E com’è nata la tua passione?
Hai tratto ispirazione da qualcuno in particolare?
Nello specifico, per la mia storia di genere eco fiction sono stata ispirata a
diversi eventi e situazioni di vita reale, come la comunità ecosostenibile e
totalmente autosufficiente Tinkers Bubble, dalla mia esperienza di volontariato agricolo presso Aia Santa in Toscana, da diversi mini documentari sulle civiltà indigene dell’Amazzonia e da un forte bisogno di trovare un’alternativa al vortice di carovita e sistema capitalista (a mio avviso in crisi) che ci circonda, ci stressa e da cui cerchiamo più o meno inconsciamente di distaccarci.
La tua arte è anche il tuo lavoro, oppure svolgi parallelamente un altro impiego?
La mia arte è anche il mio lavoro, e svolgo attività di contorno per sostenerla, spesso con qualche difficoltà.
Sono di base illustratrice, scrivo per alcuni blog sul web, traduco dall’inglese all’italiano e ho deciso di concentrarmi su lavori e collaborazioni in questo ambito.
Farei fatica a svolgere un lavoro non nelle mie corde.
Parlaci della storia che hai scritto, “L’avventura dei Fratelli Hopefield“.
Di cosa si tratta, e perché hai deciso di realizzarla?
“L’avventura dei Fratelli Hopefield“, nata quasi per caso per un concorso di eco fiction a cui – alla fine – non ho partecipato perché ho scoperto di essere troppo vecchia (era destinato agli under-25).

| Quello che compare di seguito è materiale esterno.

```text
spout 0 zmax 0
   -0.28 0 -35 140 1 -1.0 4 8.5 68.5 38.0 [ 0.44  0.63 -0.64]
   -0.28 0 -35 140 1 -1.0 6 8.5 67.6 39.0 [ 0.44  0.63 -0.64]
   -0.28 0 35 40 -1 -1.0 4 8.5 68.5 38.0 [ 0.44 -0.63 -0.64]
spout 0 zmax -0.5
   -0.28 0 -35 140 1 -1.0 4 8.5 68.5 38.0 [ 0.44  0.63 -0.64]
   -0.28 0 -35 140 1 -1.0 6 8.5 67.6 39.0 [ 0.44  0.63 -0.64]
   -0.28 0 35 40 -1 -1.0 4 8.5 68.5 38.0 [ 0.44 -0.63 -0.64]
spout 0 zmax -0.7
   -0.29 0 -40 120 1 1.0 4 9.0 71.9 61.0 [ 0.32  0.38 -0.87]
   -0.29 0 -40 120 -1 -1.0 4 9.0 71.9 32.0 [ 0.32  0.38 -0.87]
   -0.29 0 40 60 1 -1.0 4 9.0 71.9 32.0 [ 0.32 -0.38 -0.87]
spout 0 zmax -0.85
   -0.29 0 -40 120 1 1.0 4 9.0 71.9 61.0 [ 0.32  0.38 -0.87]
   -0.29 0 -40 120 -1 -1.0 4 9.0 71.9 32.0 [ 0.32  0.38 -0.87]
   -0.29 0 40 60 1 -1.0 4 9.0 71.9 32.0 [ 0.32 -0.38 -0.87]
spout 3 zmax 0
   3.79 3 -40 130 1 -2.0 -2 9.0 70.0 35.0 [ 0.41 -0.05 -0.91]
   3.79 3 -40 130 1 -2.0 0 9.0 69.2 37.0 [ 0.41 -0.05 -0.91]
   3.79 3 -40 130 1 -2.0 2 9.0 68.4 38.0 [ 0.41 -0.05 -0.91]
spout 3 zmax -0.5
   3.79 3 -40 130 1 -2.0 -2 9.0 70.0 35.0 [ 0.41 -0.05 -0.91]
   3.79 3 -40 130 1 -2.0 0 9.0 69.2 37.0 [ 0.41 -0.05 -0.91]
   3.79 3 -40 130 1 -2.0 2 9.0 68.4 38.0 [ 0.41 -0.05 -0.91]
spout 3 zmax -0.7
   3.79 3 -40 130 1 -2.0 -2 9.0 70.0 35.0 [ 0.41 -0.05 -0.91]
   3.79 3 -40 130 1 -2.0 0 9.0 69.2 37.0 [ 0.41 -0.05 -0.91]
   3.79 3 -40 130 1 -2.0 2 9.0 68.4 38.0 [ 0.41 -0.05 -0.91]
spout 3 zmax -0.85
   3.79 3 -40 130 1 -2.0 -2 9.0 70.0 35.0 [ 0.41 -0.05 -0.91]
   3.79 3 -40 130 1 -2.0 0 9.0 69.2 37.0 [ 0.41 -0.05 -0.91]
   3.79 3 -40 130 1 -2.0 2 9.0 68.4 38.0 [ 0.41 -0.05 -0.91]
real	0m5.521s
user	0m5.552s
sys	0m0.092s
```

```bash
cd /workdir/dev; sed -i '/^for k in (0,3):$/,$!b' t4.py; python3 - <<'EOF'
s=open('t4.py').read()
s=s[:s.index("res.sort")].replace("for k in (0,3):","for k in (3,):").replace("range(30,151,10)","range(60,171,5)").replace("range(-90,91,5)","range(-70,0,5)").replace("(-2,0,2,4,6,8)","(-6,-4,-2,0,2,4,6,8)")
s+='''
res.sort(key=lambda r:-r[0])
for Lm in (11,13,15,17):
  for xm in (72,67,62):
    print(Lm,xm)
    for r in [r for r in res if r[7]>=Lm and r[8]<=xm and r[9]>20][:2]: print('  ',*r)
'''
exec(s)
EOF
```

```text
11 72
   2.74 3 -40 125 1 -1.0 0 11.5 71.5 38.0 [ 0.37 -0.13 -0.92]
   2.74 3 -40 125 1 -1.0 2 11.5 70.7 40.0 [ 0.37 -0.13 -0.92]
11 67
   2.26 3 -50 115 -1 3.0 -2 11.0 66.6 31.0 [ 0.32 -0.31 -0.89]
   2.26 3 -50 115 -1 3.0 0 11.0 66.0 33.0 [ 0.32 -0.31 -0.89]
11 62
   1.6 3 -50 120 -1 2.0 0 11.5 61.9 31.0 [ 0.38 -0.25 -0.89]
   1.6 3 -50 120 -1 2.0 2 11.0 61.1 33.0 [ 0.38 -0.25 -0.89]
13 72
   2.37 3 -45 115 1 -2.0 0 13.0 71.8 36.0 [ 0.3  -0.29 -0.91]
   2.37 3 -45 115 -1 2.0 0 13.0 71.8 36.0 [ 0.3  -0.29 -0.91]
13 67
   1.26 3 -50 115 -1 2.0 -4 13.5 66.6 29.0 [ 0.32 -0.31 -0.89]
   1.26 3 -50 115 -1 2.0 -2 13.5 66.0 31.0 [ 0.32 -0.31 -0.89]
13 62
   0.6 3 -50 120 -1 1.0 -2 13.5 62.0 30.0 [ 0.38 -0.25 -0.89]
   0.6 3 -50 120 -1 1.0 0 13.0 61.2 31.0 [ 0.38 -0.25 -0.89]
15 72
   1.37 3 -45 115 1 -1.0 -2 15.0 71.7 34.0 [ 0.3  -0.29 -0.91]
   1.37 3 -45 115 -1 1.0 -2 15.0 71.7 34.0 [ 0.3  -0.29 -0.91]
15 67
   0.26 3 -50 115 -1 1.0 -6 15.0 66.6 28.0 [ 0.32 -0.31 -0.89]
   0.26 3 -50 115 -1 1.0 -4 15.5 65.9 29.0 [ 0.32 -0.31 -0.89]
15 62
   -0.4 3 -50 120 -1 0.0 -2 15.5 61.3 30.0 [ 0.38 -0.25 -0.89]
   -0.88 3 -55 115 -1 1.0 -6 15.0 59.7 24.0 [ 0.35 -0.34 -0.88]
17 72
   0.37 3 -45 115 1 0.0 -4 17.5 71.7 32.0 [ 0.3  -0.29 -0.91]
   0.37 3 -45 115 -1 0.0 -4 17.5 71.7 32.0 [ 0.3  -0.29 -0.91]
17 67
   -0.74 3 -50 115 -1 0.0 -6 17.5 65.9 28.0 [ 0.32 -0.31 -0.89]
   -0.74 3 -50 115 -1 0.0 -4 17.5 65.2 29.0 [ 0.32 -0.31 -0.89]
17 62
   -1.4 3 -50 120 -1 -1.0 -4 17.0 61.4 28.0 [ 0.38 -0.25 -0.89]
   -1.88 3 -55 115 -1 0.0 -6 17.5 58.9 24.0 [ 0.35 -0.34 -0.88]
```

Il racconto parla di tre fratelli: Trevor, Zephyra e Clover, che vivono in un futuro post-apocalittico in cui la Crisi Climatica è un brutto ricordo vissuto dai loro nonni, la cui conseguenza più estrema, o Tipping Point, è avvenuta negli anni ’50 del 2000 toccando il pianeta terra poco prima che nascessero i loro genitori; nel loro mondo, ora, il baratto e la permacultura sono alla base della società in cui vivono. In una grande Oasi senza Capitalismo e soldi.
L’ho realizzata con la necessità di trasformare la mia Eco-ansia in qualcosa di
costruttivo e mi sono sforzata di immaginare e creare un futuro positivo, in cui le cicatrici della prima parte del secolo si fanno ancora sentire, ma nel quale la società si basa su tutt’altro, a partire dai valori e la vita quotidiana.
Direi anche che è stata una conseguenza naturale del mio impegno con Force of Nature, una community di giovani internazionale fondata dalla giovane attivista Clover Hogan, che si batte per trasformare l’eco-ansia in azione climatica, con un forte focus sul potenziale dei più giovani.
Rendendo nota la tua arte, quale è stata la risposta del tuo pubblico, e quali esperienze ne hai tratto?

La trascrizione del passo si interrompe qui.